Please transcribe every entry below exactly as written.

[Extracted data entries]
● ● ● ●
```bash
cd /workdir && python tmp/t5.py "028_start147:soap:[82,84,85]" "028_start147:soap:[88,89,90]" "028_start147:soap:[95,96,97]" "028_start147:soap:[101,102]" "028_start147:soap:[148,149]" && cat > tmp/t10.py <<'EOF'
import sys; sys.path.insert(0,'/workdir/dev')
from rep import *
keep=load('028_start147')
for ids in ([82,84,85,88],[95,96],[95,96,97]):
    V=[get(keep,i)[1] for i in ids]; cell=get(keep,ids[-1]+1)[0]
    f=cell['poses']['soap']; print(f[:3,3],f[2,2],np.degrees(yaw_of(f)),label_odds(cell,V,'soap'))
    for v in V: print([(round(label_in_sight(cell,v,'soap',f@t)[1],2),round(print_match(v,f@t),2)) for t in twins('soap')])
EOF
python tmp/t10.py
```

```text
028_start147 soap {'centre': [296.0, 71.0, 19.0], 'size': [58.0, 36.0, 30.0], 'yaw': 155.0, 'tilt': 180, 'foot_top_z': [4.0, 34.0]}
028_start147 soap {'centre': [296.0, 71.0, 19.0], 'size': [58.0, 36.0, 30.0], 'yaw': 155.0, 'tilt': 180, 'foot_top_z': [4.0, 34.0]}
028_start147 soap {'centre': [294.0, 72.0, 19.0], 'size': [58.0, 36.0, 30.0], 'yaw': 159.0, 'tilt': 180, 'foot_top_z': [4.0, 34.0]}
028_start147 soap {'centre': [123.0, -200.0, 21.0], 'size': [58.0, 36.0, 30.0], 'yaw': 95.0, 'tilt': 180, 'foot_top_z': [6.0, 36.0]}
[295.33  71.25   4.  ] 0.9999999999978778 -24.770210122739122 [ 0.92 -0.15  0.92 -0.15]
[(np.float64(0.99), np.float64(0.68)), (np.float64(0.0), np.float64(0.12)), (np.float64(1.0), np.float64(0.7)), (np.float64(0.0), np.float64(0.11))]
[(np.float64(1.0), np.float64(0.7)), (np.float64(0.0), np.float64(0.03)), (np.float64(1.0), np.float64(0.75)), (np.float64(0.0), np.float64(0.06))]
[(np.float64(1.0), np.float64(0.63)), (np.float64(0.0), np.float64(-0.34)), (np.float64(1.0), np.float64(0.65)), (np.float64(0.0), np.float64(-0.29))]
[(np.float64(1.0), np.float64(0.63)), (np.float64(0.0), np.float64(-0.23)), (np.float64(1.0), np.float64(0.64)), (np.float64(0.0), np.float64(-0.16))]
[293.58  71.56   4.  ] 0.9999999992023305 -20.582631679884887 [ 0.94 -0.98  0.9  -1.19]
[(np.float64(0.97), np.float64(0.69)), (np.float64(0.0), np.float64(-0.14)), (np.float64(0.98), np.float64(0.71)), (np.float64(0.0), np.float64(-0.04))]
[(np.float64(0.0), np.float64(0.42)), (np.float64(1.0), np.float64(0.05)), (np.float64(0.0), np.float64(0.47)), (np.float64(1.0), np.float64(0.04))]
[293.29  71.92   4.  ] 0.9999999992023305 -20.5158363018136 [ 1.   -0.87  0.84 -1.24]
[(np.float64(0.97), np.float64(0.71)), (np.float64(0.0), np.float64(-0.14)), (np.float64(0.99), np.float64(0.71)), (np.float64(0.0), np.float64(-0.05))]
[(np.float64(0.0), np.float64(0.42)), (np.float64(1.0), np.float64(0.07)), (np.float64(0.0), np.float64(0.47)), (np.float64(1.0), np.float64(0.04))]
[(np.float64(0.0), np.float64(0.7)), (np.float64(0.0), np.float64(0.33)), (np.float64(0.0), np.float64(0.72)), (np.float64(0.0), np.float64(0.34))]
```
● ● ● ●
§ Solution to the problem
```bash
cd /workdir && python tmp/t5.py "028_start147:soap:[82,84,85]" "028_start147:soap:[88,89,90]" "028_start147:soap:[95,96,97]" "028_start147:soap:[101,102]" "028_start147:soap:[148,149]" && cat > tmp/t10.py <<'EOF'
import sys; sys.path.insert(0,'/workdir/dev')
from rep import *
keep=load('028_start147')
for ids in ([82,84,85,88],[95,96],[95,96,97]):
    V=[get(keep,i)[1] for i in ids]; cell=get(keep,ids[-1]+1)[0]
    f=cell['poses']['soap']; print(f[:3,3],f[2,2],np.degrees(yaw_of(f)),label_odds(cell,V,'soap'))
    for v in V: print([(round(label_in_sight(cell,v,'soap',f@t)[1],2),round(print_match(v,f@t),2)) for t in twins('soap')])
EOF
python tmp/t10.py
```

```text
028_start147 soap {'centre': [296.0, 71.0, 19.0], 'size': [58.0, 36.0, 30.0], 'yaw': 155.0, 'tilt': 180, 'foot_top_z': [4.0, 34.0]}
028_start147 soap {'centre': [296.0, 71.0, 19.0], 'size': [58.0, 36.0, 30.0], 'yaw': 155.0, 'tilt': 180, 'foot_top_z': [4.0, 34.0]}
028_start147 soap {'centre': [294.0, 72.0, 19.0], 'size': [58.0, 36.0, 30.0], 'yaw': 159.0, 'tilt': 180, 'foot_top_z': [4.0, 34.0]}
028_start147 soap {'centre': [123.0, -200.0, 21.0], 'size': [58.0, 36.0, 30.0], 'yaw': 95.0, 'tilt': 180, 'foot_top_z': [6.0, 36.0]}
[295.33  71.25   4.  ] 0.9999999999978778 -24.770210122739122 [ 0.92 -0.15  0.92 -0.15]
[(np.float64(0.99), np.float64(0.68)), (np.float64(0.0), np.float64(0.12)), (np.float64(1.0), np.float64(0.7)), (np.float64(0.0), np.float64(0.11))]
[(np.float64(1.0), np.float64(0.7)), (np.float64(0.0), np.float64(0.03)), (np.float64(1.0), np.float64(0.75)), (np.float64(0.0), np.float64(0.06))]
[(np.float64(1.0), np.float64(0.63)), (np.float64(0.0), np.float64(-0.34)), (np.float64(1.0), np.float64(0.65)), (np.float64(0.0), np.float64(-0.29))]
[(np.float64(1.0), np.float64(0.63)), (np.float64(0.0), np.float64(-0.23)), (np.float64(1.0), np.float64(0.64)), (np.float64(0.0), np.float64(-0.16))]
[293.58  71.56   4.  ] 0.9999999992023305 -20.582631679884887 [ 0.94 -0.98  0.9  -1.19]
[(np.float64(0.97), np.float64(0.69)), (np.float64(0.0), np.float64(-0.14)), (np.float64(0.98), np.float64(0.71)), (np.float64(0.0), np.float64(-0.04))]
[(np.float64(0.0), np.float64(0.42)), (np.float64(1.0), np.float64(0.05)), (np.float64(0.0), np.float64(0.47)), (np.float64(1.0), np.float64(0.04))]
[293.29  71.92   4.  ] 0.9999999992023305 -20.5158363018136 [ 1.   -0.87  0.84 -1.24]
[(np.float64(0.97), np.float64(0.71)), (np.float64(0.0), np.float64(-0.14)), (np.float64(0.99), np.float64(0.71)), (np.float64(0.0), np.float64(-0.05))]
[(np.float64(0.0), np.float64(0.42)), (np.float64(1.0), np.float64(0.07)), (np.float64(0.0), np.float64(0.47)), (np.float64(1.0), np.float64(0.04))]
[(np.float64(0.0), np.float64(0.7)), (np.float64(0.0), np.float64(0.33)), (np.float64(0.0), np.float64(0.72)), (np.float64(0.0), np.float64(0.34))]
```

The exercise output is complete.